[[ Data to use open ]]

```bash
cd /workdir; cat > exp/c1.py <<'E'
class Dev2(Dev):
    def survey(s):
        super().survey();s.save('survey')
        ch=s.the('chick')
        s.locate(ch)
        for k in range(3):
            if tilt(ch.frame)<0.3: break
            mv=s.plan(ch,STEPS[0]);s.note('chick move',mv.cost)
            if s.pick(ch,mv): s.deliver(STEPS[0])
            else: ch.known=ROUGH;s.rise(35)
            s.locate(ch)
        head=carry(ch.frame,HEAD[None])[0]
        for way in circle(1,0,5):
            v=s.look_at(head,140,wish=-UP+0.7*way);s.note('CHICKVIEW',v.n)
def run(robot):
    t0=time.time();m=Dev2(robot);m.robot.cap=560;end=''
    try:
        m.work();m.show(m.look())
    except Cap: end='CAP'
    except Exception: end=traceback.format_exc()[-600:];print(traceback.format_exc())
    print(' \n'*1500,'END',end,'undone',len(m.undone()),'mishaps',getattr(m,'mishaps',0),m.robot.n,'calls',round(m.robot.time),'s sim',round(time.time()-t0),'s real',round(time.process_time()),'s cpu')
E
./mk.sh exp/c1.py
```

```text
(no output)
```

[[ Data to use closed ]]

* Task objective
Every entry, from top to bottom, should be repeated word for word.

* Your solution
```bash
cd /workdir; cat > exp/c1.py <<'E'
class Dev2(Dev):
    def survey(s):
        super().survey();s.save('survey')
        ch=s.the('chick')
        s.locate(ch)
        for k in range(3):
            if tilt(ch.frame)<0.3: break
            mv=s.plan(ch,STEPS[0]);s.note('chick move',mv.cost)
            if s.pick(ch,mv): s.deliver(STEPS[0])
            else: ch.known=ROUGH;s.rise(35)
            s.locate(ch)
        head=carry(ch.frame,HEAD[None])[0]
        for way in circle(1,0,5):
            v=s.look_at(head,140,wish=-UP+0.7*way);s.note('CHICKVIEW',v.n)
def run(robot):
    t0=time.time();m=Dev2(robot);m.robot.cap=560;end=''
    try:
        m.work();m.show(m.look())
    except Cap: end='CAP'
    except Exception: end=traceback.format_exc()[-600:];print(traceback.format_exc())
    print(' \n'*1500,'END',end,'undone',len(m.undone()),'mishaps',getattr(m,'mishaps',0),m.robot.n,'calls',round(m.robot.time),'s sim',round(time.time()-t0),'s real',round(time.process_time()),'s cpu')
E
./mk.sh exp/c1.py
```

```text
(no output)
```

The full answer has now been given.